How to calculate slope in numpy

Question

If I have an array of 50 elements, how would I calculate a 3 period slope and a 5 period slope? The docs dont add much.....

>>> from scipy import stats
>>> import numpy as np
>>> x = np.random.random(10)
>>> y = np.random.random(10)
>>> slope, intercept, r_value, p_value, std_err = stats.linregress(x,y)

Would this work?

def slope(x, n): 
   if i<len(x)-n: 
        slope = stats.linregress(x[i:i+n],y[i:i+n])[0]
        return slope 

but the would the arrays be the same length

@joe:::

xx = [2.0 ,4, 6, 8, 10, 12, 14, 16, 18, 20, 22, 24, 26, 28, 30]
x  = np.asarray(xx, np.float)
s  = np.diff(x[::3])/3

window  = [1, 0, 0, 0,  -1]
window2 = [1, 0,  -1]
slope   = np.convolve(x, window, mode='same') / (len(window) - 1)
slope2  = np.convolve(x, window2, mode='same') / (len(window2) - 1)

print x
print s

print slope
print slope2

Results.....

[  2.   4.   6.   8.  10.  12.  14.  16.  18.  20.  22.  24.  26.  28.  30.]
[ 2.  2.  2.  2.]
[ 1.5  2.   2.   2.   2.   2.   2.   2.   2.   2.   2.   2.   2.  -6.  -6.5]
[  2.   2.   2.   2.   2.   2.   2.   2.   2.   2.   2.   2.   2.   2. -14.]

The slope and slope2 are what Im after except the -6, -6.5 and -14 arent the results I am looking for.

this worked.......

window    = [1, 0, 0, -1]
slope     = np.convolve(xx, window, mode='valid') / float(len(window) - 1)
padlength = len(window) -1
slope     = np.hstack([np.ones(padlength), slope])
print slope

Answer 1

I'm assuming you mean the slope calculated on every 3rd and 5th element so that you have a series of (exact, not least-squares) slopes?

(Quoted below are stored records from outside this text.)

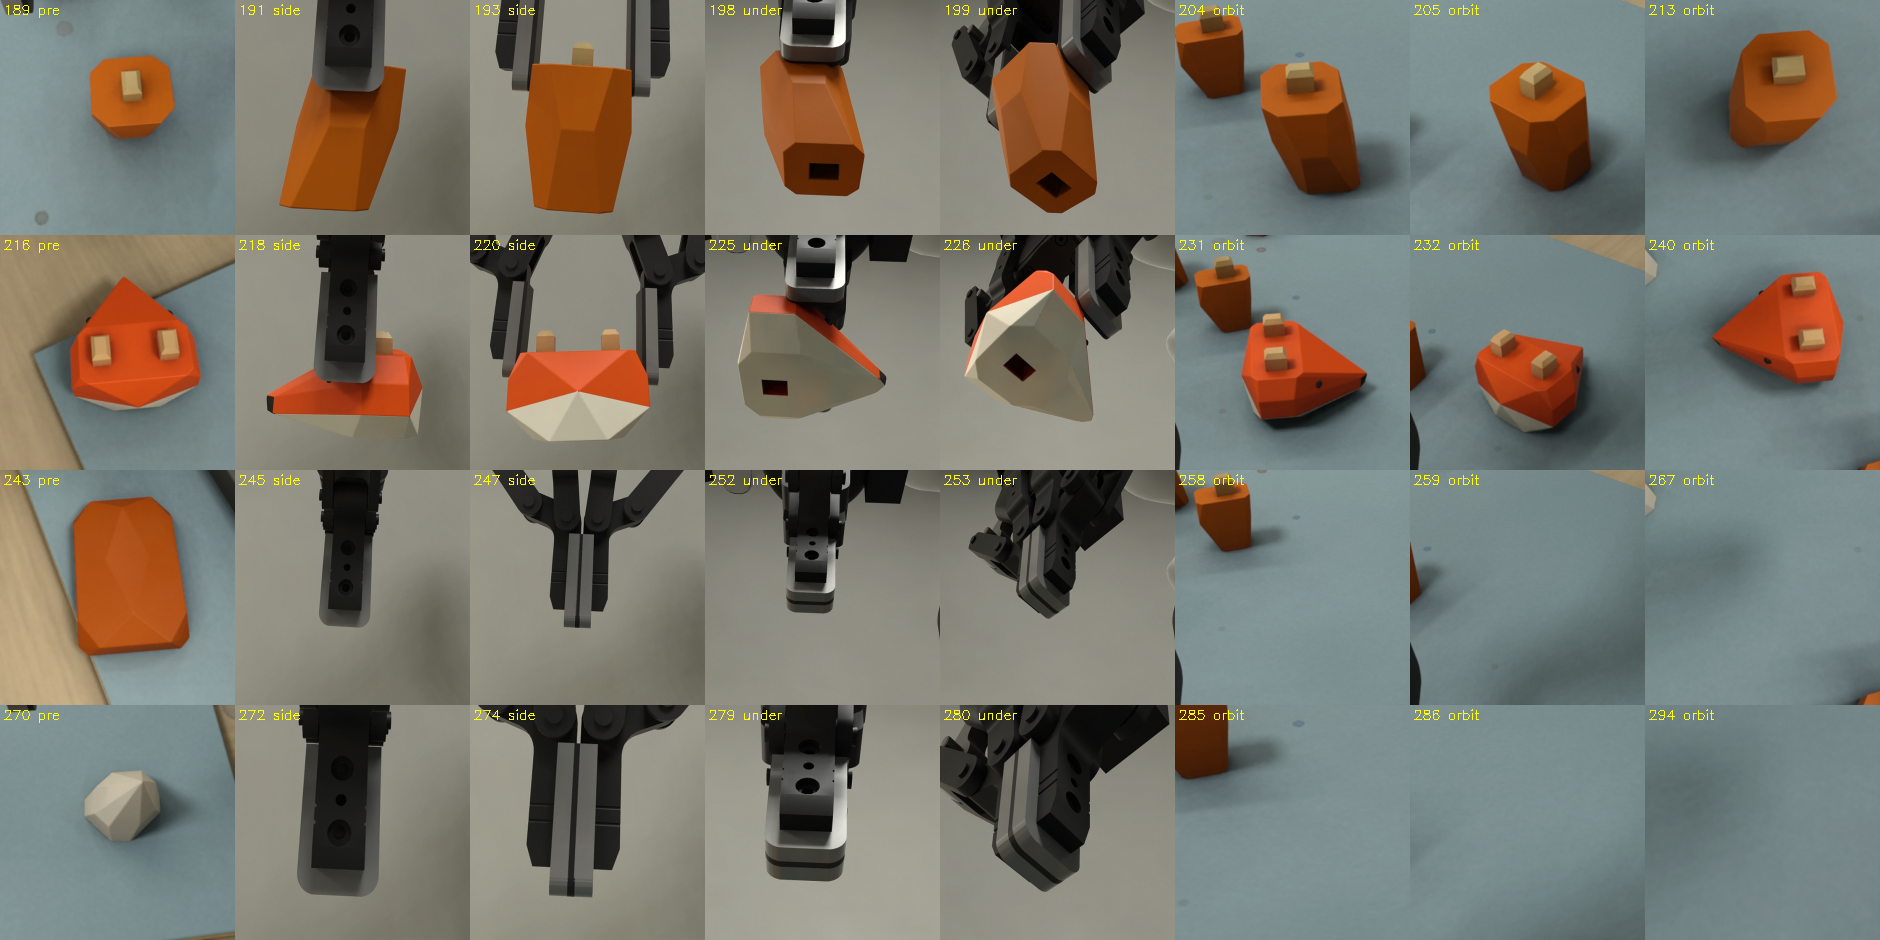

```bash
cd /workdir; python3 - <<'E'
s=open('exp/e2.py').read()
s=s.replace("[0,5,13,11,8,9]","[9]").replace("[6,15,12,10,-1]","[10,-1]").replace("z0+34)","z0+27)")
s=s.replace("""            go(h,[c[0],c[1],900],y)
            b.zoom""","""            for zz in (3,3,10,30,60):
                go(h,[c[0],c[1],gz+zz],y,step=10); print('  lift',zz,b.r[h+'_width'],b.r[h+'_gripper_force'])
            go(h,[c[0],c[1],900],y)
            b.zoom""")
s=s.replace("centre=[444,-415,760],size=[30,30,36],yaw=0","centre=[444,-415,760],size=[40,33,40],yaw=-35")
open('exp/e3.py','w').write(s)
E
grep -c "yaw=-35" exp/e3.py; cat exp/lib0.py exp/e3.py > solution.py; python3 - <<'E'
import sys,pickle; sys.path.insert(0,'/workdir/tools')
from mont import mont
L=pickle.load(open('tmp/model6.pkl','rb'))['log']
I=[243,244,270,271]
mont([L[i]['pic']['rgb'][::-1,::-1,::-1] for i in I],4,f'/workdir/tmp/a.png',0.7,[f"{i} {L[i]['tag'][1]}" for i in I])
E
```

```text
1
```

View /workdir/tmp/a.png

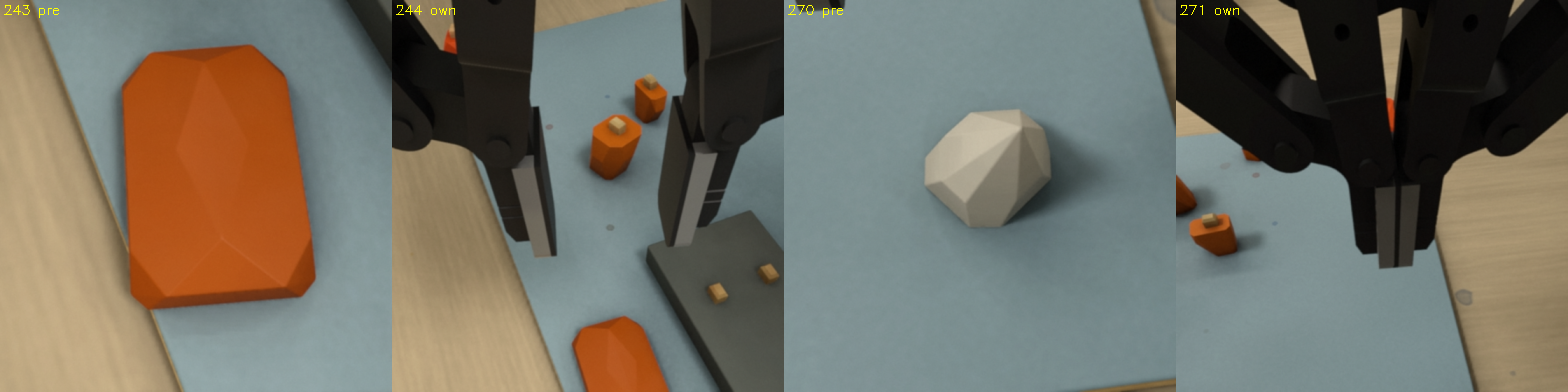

If so, you'd just do something along the lines of:

third_period_slope = np.diff(y[::3]) / np.diff(x[::3])
fifth_period_slope = np.diff(y[::5]) / np.diff(x[::5])

I'm probably entirely misunderstanding what you mean, though. I've never head the term "3 period slope" before...

If you want more of a "moving window" calculation (so that you have the same number of input elements as output elements), just model it as a convolution with a window of [-1, 0, 1] or [-1, 0, 0, 0, 1].

E.g.

window = [-1, 0, 1]
slope = np.convolve(y, window, mode='same') / np.convolve(x, window, mode='same')

Answer 2

Just use the subset of the data that contains the points (periods -- I'm assuming you're talking about financial data here) you're interested in:

for i in range(len(x)):
    if i<len(x)-3:
        slope, intercept, r_value, p_value, std_err = stats.linregress(x[i:i+3],y[i:i+3])
    if i<len(x)-5:
        slope, intercept, r_value, p_value, std_err = stats.linregress(x[i:i+5],y[i:i+5])

(This isn't the most efficient approach, btw, if all you want is the slopes, but it's easy.)